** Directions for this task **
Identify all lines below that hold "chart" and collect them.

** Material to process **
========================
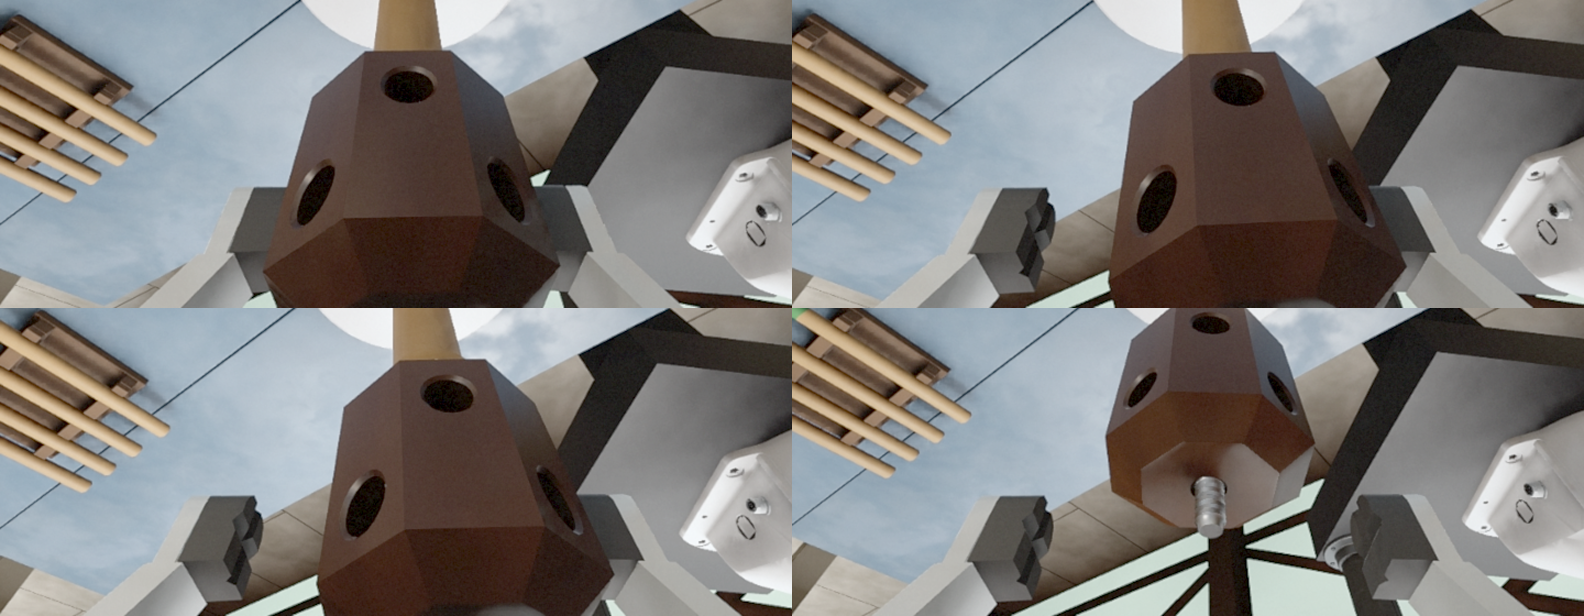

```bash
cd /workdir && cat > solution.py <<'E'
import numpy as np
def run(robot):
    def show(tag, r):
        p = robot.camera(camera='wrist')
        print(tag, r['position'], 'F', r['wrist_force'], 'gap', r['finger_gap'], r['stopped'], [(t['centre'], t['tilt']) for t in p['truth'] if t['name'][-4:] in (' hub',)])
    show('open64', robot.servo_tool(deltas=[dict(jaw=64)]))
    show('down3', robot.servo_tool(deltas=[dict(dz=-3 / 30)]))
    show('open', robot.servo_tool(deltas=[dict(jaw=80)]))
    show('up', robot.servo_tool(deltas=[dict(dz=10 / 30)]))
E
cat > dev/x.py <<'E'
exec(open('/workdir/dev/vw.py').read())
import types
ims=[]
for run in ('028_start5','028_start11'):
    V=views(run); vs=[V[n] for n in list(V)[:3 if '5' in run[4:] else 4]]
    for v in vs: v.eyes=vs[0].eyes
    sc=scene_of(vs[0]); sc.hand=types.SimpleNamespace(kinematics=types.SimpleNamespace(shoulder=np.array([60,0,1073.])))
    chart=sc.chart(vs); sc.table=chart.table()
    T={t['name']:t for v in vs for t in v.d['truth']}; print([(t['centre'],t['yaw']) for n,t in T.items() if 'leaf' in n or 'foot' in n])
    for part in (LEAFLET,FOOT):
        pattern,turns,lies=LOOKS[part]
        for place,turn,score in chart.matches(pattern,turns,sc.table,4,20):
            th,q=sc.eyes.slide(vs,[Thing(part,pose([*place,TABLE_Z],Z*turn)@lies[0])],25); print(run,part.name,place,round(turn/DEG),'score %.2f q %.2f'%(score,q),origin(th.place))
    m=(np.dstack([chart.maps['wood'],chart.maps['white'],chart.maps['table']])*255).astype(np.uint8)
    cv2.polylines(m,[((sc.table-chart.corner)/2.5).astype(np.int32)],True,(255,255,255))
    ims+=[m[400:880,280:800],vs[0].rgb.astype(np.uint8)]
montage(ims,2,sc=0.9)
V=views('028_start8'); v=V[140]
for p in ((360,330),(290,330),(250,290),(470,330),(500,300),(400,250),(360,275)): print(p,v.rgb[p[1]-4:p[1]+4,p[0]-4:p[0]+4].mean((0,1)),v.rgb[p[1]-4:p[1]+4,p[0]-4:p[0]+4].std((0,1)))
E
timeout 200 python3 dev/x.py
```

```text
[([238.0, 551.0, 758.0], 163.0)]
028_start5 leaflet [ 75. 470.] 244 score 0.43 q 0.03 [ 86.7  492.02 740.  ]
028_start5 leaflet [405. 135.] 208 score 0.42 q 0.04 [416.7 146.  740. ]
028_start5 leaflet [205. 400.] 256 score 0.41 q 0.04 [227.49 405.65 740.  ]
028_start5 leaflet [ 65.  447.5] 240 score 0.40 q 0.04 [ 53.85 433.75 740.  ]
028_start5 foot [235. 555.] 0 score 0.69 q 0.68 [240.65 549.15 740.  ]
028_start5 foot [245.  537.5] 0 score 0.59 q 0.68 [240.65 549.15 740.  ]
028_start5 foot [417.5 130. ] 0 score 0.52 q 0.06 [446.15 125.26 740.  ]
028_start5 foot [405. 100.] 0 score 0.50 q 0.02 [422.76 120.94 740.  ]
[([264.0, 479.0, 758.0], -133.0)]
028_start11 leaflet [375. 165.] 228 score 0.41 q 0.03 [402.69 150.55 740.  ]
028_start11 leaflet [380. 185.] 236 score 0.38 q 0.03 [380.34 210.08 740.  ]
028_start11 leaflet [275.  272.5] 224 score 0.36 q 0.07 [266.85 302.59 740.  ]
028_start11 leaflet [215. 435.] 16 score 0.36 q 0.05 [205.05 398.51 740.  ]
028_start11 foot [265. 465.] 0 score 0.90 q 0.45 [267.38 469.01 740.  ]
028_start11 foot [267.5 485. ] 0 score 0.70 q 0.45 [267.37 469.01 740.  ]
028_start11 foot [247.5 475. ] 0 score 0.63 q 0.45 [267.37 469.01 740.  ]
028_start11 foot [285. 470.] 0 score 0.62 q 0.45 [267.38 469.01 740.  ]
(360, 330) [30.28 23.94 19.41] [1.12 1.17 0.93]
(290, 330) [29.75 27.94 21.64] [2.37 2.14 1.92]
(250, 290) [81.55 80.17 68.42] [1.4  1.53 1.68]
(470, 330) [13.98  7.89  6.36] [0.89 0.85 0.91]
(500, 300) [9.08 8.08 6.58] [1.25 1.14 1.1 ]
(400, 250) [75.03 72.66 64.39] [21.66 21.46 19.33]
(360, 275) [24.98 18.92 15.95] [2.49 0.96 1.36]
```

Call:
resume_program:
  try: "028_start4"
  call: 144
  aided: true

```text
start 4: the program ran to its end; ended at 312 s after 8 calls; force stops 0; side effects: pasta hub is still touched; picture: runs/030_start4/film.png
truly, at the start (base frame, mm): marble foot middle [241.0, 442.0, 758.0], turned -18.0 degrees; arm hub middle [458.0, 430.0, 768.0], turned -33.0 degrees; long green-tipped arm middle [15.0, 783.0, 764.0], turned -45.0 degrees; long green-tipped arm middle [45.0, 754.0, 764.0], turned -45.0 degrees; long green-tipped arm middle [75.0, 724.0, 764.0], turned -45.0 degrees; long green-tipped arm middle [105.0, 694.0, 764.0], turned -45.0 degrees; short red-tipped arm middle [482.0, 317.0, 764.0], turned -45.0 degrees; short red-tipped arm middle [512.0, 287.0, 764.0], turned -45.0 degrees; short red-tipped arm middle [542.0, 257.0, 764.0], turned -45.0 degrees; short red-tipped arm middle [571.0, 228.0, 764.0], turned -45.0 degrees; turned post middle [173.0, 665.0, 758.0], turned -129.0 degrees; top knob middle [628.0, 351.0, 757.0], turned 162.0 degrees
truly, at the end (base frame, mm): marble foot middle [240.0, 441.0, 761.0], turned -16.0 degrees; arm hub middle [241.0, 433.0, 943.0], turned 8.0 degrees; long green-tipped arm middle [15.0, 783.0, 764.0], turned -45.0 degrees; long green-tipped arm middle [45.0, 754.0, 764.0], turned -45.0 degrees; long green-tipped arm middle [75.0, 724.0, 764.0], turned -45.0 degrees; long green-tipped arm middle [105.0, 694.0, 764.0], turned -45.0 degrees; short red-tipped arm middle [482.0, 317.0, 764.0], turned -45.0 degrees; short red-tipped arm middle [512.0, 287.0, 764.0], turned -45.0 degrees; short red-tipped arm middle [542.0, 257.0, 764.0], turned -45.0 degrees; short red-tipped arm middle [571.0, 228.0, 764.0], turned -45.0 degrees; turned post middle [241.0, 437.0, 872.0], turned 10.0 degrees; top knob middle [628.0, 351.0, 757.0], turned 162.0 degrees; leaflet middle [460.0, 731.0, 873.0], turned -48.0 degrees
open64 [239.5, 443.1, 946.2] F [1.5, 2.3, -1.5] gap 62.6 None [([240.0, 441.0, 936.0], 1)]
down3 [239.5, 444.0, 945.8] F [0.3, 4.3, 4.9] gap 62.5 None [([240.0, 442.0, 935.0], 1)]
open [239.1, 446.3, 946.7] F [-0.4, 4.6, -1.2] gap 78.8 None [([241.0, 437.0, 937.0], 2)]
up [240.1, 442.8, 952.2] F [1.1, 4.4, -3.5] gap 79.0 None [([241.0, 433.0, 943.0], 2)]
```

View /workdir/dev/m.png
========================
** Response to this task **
    chart=sc.chart(vs); sc.table=chart.table()
        for place,turn,score in chart.matches(pattern,turns,sc.table,4,20):
    m=(np.dstack([chart.maps['wood'],chart.maps['white'],chart.maps['table']])*255).astype(np.uint8)
    cv2.polylines(m,[((sc.table-chart.corner)/2.5).astype(np.int32)],True,(255,255,255))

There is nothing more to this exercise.